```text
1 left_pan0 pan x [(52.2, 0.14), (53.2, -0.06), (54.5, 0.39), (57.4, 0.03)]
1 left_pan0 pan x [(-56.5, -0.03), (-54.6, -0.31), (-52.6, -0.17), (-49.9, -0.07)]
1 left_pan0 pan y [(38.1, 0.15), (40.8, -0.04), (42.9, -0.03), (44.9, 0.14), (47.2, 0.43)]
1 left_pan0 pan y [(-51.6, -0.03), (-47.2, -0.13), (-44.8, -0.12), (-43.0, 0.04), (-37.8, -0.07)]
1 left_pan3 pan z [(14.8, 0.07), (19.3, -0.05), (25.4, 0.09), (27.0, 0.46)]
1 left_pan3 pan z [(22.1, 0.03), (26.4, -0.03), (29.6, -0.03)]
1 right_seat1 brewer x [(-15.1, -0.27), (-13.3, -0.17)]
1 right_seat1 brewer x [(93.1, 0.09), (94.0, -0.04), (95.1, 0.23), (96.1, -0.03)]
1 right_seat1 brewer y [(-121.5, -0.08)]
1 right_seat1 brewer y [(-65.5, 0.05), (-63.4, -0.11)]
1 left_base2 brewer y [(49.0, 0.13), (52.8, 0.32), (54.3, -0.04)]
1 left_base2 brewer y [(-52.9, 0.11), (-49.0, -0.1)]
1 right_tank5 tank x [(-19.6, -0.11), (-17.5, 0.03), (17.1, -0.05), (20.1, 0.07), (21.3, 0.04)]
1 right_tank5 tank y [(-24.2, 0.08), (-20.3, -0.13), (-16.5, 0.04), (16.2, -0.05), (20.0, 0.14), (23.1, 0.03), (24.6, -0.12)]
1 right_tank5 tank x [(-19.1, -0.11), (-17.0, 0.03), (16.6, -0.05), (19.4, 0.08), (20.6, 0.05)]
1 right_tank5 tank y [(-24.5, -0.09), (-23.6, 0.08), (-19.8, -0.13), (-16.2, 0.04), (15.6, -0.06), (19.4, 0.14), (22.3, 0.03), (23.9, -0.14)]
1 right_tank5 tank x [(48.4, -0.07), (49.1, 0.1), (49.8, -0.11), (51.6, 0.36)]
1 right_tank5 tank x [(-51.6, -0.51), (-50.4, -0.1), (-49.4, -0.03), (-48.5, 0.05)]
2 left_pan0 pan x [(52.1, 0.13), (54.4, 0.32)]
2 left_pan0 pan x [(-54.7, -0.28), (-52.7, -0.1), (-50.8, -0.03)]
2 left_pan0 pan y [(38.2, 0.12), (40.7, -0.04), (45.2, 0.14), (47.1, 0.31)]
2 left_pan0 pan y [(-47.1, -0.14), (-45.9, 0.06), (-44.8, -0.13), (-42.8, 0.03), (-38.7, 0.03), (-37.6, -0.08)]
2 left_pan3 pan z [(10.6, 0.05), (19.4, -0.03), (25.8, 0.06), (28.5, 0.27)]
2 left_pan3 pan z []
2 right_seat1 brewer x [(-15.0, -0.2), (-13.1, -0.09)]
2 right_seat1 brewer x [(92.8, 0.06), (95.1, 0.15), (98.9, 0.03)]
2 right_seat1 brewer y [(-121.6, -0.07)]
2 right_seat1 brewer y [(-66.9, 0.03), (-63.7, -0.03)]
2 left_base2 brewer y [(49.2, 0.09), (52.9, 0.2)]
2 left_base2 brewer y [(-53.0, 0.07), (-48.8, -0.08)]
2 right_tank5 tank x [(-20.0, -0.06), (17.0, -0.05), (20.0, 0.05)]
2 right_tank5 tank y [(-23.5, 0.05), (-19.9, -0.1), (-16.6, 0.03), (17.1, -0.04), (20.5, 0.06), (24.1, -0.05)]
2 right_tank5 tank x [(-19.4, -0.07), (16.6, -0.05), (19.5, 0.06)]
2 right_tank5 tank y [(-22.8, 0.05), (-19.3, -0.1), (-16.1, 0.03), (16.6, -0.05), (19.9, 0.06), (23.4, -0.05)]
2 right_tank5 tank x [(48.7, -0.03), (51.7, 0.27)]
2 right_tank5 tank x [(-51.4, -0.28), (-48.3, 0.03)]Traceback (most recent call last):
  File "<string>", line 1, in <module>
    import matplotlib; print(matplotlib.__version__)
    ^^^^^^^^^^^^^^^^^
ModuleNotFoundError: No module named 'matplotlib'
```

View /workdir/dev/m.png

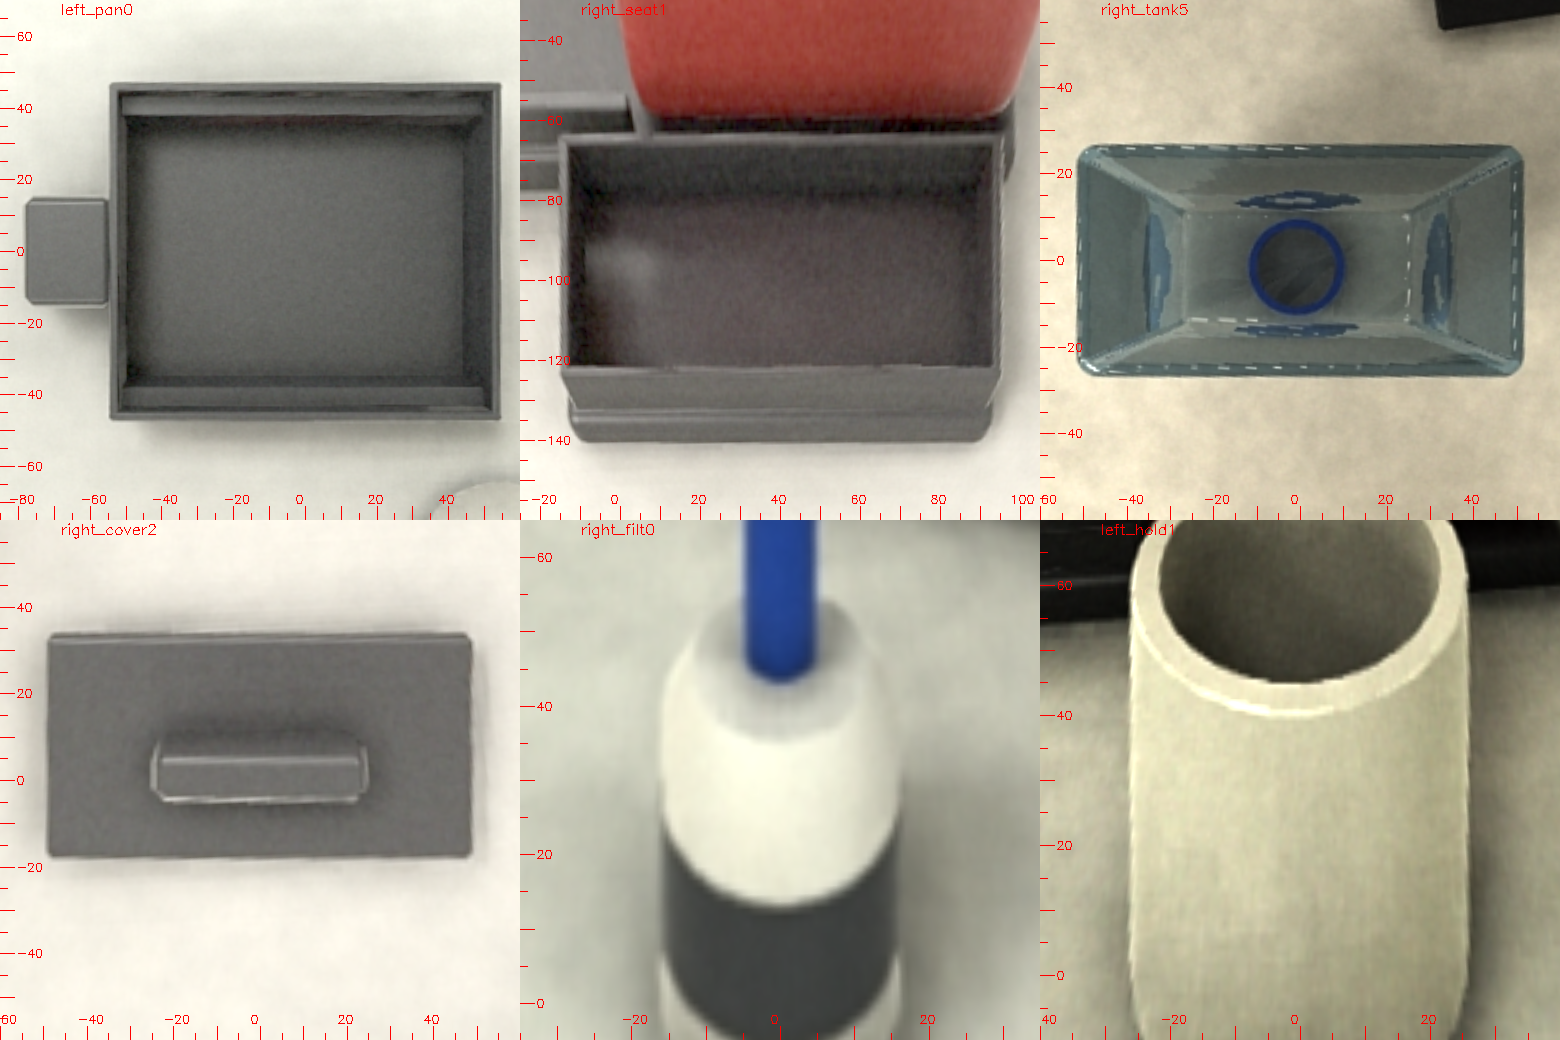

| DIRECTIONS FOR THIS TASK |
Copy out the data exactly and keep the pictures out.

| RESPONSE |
```text
1 left_pan0 pan x [(52.2, 0.14), (53.2, -0.06), (54.5, 0.39), (57.4, 0.03)]
1 left_pan0 pan x [(-56.5, -0.03), (-54.6, -0.31), (-52.6, -0.17), (-49.9, -0.07)]
1 left_pan0 pan y [(38.1, 0.15), (40.8, -0.04), (42.9, -0.03), (44.9, 0.14), (47.2, 0.43)]
1 left_pan0 pan y [(-51.6, -0.03), (-47.2, -0.13), (-44.8, -0.12), (-43.0, 0.04), (-37.8, -0.07)]
1 left_pan3 pan z [(14.8, 0.07), (19.3, -0.05), (25.4, 0.09), (27.0, 0.46)]
1 left_pan3 pan z [(22.1, 0.03), (26.4, -0.03), (29.6, -0.03)]
1 right_seat1 brewer x [(-15.1, -0.27), (-13.3, -0.17)]
1 right_seat1 brewer x [(93.1, 0.09), (94.0, -0.04), (95.1, 0.23), (96.1, -0.03)]
1 right_seat1 brewer y [(-121.5, -0.08)]
1 right_seat1 brewer y [(-65.5, 0.05), (-63.4, -0.11)]
1 left_base2 brewer y [(49.0, 0.13), (52.8, 0.32), (54.3, -0.04)]
1 left_base2 brewer y [(-52.9, 0.11), (-49.0, -0.1)]
1 right_tank5 tank x [(-19.6, -0.11), (-17.5, 0.03), (17.1, -0.05), (20.1, 0.07), (21.3, 0.04)]
1 right_tank5 tank y [(-24.2, 0.08), (-20.3, -0.13), (-16.5, 0.04), (16.2, -0.05), (20.0, 0.14), (23.1, 0.03), (24.6, -0.12)]
1 right_tank5 tank x [(-19.1, -0.11), (-17.0, 0.03), (16.6, -0.05), (19.4, 0.08), (20.6, 0.05)]
1 right_tank5 tank y [(-24.5, -0.09), (-23.6, 0.08), (-19.8, -0.13), (-16.2, 0.04), (15.6, -0.06), (19.4, 0.14), (22.3, 0.03), (23.9, -0.14)]
1 right_tank5 tank x [(48.4, -0.07), (49.1, 0.1), (49.8, -0.11), (51.6, 0.36)]
1 right_tank5 tank x [(-51.6, -0.51), (-50.4, -0.1), (-49.4, -0.03), (-48.5, 0.05)]
2 left_pan0 pan x [(52.1, 0.13), (54.4, 0.32)]
2 left_pan0 pan x [(-54.7, -0.28), (-52.7, -0.1), (-50.8, -0.03)]
2 left_pan0 pan y [(38.2, 0.12), (40.7, -0.04), (45.2, 0.14), (47.1, 0.31)]
2 left_pan0 pan y [(-47.1, -0.14), (-45.9, 0.06), (-44.8, -0.13), (-42.8, 0.03), (-38.7, 0.03), (-37.6, -0.08)]
2 left_pan3 pan z [(10.6, 0.05), (19.4, -0.03), (25.8, 0.06), (28.5, 0.27)]
2 left_pan3 pan z []
2 right_seat1 brewer x [(-15.0, -0.2), (-13.1, -0.09)]
2 right_seat1 brewer x [(92.8, 0.06), (95.1, 0.15), (98.9, 0.03)]
2 right_seat1 brewer y [(-121.6, -0.07)]
2 right_seat1 brewer y [(-66.9, 0.03), (-63.7, -0.03)]
2 left_base2 brewer y [(49.2, 0.09), (52.9, 0.2)]
2 left_base2 brewer y [(-53.0, 0.07), (-48.8, -0.08)]
2 right_tank5 tank x [(-20.0, -0.06), (17.0, -0.05), (20.0, 0.05)]
2 right_tank5 tank y [(-23.5, 0.05), (-19.9, -0.1), (-16.6, 0.03), (17.1, -0.04), (20.5, 0.06), (24.1, -0.05)]
2 right_tank5 tank x [(-19.4, -0.07), (16.6, -0.05), (19.5, 0.06)]
2 right_tank5 tank y [(-22.8, 0.05), (-19.3, -0.1), (-16.1, 0.03), (16.6, -0.05), (19.9, 0.06), (23.4, -0.05)]
2 right_tank5 tank x [(48.7, -0.03), (51.7, 0.27)]
2 right_tank5 tank x [(-51.4, -0.28), (-48.3, 0.03)]Traceback (most recent call last):
  File "<string>", line 1, in <module>
    import matplotlib; print(matplotlib.__version__)
    ^^^^^^^^^^^^^^^^^
ModuleNotFoundError: No module named 'matplotlib'
```

View /workdir/dev/m.png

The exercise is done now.